Quand ce n’est pas pathologique
11/09/2010
Témoignages > Cyclothymie
L’apprentissage n’était pas toujours facile mais je l’ai bien intégré. Attention ! j’ai des projets, je dors moins, je rigole tout le temps, je mange peu, j’ai un grand appétit sexuel, je veux faire du shopping ; est-ce que je monte ? Est-ce qu’il me faut un neuro ? Fais gaffe ! Je suis fatiguée et j’ai du mal à m’endormir, je n’ai envie de rien faire, tout le monde m’énerve, j’en ai marre ; est-ce que je déprime ? Est-ce qu’il faut ajouter un antidépresseur ? Je remplissais des tableaux avec mes traitements, les heures de sommeil, les événements déclencheurs ; j’ai appris à m’observer. J’ai compris et j’ai appris à me connaître ; je sais quand ça ne va pas.
En ce moment je suis fatiguée, j’ai du mal à m’endormir et je dors peu, je n’arrive pas à tout faire, parfois les gens m’énervent. J’ai quelques projets en tête, j’ai fait chauffer la carte bleu dernièrement. Est-ce que je dois en parler avec mon psy ? Ajuster mon traitement ? Eh bien non, je ne pense pas. Je pense tout simplement que comme pour tout le monde ce sont des choses qui arrivent.
Si je dors peu, je suis fatiguée et j’ai du mal à m’endormir c’est parce que je travaille la nuit, j’encaisse des décalages horaires et j’ai deux touts petits à la maison. J’ai chauffé la carte bleu parce que j’avais envie de me faire plaisir avec un héritage. J’ai des projets ? tant mieux ! Il sera temps de faire des choses auxquelles je pense depuis des années pour préparer notre avenir. Les gens m’énervent ? parfois il y a de quoi !

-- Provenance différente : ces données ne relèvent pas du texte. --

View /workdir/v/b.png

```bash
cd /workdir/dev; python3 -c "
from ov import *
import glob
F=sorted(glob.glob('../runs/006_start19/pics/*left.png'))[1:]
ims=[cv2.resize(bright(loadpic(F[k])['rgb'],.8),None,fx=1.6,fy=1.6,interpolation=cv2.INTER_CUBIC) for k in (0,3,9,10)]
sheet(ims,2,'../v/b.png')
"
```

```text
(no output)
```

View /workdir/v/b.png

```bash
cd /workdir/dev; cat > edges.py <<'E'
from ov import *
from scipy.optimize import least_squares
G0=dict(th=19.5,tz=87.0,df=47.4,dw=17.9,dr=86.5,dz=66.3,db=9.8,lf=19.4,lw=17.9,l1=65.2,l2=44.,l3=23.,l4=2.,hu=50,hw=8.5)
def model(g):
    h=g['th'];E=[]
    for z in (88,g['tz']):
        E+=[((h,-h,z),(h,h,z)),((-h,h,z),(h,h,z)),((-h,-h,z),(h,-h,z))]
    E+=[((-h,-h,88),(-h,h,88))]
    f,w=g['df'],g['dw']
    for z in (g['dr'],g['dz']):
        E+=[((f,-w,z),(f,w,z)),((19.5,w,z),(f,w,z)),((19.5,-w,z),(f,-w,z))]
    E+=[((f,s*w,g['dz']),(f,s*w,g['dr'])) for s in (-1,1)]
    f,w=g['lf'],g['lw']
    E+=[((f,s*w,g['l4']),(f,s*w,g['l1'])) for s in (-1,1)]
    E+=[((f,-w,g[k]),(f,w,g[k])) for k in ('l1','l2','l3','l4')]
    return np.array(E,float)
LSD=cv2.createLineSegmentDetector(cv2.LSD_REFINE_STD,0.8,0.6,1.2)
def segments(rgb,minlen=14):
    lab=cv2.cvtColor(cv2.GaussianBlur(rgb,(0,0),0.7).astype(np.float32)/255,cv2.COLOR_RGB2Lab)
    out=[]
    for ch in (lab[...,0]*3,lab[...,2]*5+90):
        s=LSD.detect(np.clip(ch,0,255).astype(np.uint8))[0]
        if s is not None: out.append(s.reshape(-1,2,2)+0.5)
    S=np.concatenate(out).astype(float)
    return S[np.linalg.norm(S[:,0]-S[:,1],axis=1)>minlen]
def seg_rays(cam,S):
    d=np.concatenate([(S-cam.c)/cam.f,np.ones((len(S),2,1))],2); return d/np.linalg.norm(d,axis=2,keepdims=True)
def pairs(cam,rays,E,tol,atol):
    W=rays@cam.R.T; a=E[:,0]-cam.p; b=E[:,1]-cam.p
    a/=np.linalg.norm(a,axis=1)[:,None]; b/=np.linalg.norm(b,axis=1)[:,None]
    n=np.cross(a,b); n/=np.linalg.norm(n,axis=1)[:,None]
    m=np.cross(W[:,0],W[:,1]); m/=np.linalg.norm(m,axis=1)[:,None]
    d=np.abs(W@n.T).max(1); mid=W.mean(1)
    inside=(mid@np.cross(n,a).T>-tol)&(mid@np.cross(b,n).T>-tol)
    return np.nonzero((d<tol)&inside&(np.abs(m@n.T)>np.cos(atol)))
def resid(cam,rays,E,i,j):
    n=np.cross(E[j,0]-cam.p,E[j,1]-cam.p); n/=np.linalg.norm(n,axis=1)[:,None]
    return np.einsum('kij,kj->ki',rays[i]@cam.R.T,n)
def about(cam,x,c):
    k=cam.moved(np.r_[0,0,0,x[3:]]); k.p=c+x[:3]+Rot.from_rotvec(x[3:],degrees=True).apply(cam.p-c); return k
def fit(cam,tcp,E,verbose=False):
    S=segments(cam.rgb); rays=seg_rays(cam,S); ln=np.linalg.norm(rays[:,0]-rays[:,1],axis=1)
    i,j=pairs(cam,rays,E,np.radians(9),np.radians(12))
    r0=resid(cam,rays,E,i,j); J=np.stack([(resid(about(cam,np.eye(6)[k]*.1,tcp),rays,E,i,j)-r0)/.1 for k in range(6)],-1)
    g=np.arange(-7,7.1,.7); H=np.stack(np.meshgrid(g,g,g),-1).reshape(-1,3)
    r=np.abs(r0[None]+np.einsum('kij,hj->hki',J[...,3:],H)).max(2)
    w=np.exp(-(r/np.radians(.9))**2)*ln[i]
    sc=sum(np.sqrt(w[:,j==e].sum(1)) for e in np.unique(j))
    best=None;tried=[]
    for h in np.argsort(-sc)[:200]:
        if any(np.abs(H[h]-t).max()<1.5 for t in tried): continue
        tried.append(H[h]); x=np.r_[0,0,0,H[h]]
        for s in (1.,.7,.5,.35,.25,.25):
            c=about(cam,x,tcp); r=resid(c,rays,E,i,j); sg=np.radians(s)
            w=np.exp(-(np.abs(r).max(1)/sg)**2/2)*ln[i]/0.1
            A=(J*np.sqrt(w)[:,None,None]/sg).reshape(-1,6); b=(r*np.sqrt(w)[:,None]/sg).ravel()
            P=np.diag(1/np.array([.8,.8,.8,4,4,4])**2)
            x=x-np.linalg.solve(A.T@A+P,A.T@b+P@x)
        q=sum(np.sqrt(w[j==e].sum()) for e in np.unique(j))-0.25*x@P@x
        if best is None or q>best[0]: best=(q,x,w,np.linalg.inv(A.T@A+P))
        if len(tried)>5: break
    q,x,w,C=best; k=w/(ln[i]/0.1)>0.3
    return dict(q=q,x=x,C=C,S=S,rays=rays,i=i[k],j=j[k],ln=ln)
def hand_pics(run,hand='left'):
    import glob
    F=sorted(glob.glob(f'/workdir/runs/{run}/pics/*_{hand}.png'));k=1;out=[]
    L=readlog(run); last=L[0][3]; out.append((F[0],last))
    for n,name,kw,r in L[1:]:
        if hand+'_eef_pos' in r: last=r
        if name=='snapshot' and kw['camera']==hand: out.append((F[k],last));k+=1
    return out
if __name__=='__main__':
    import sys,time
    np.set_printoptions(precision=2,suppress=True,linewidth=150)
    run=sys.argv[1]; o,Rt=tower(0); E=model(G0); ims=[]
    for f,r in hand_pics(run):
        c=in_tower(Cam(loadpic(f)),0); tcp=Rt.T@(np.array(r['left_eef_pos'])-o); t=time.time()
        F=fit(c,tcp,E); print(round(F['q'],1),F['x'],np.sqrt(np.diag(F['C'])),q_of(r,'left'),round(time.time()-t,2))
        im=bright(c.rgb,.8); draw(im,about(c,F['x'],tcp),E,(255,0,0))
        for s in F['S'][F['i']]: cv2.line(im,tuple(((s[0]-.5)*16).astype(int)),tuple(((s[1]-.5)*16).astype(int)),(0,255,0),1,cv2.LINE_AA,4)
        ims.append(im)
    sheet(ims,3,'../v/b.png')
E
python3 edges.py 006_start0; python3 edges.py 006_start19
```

Où se trouve la ligne entre normale et pathologique ? Comment savoir si je dois m’inquiéter ou laisser passer ? Comment expliquer que je peux avoir un coup de mou ou péter la forme sans que ce soit un nouvel épisode qui commence ? Cela ne fait pas parti de la "bipo éducation" dont on entend parler qui s’arrête souvent à la reconnaissance, gestion et prévention des hauts et des bas. C’est une deuxième apprentissage qui commence, comment savoir quand c’est normal ; est-ce que je peux en être certaine ?
Peut être que je peux en être sûre parce que ce n’est pas comme des autres fois. Ce n’est pas comme avant d’être stabilisée, ce n’est pas comme après mon premier bébé, ce n’est pas comme lorsque j’ai été déstabilisée par un nouvel moyen de contraception. Ces fois là j’ai su que ça n’allait pas et j’ai pu réagir à temps pour garder le cap. La différence est que je ne sens pas les sables mouvants sous mes pieds, je n’ai pas la sensation que moi, que ma vie, va se découdre comme les mailles d’un tricot.
Je continue à me surveiller, à m’observer de loin ; parfois ça m’emmerde mais je m’y adhère encore et toujours. Je me fais confiance, mon psy me fait confiance. Mon entourage doit aussi apprendre à me faire confiance et accepter que tout n’est pas pathologique.
Peut être que je me trompe, peut être qu’en effet j’ai raison. Mon psy m’a proposé un moyen de savoir, c’est normal jusqu’à preuve contraire.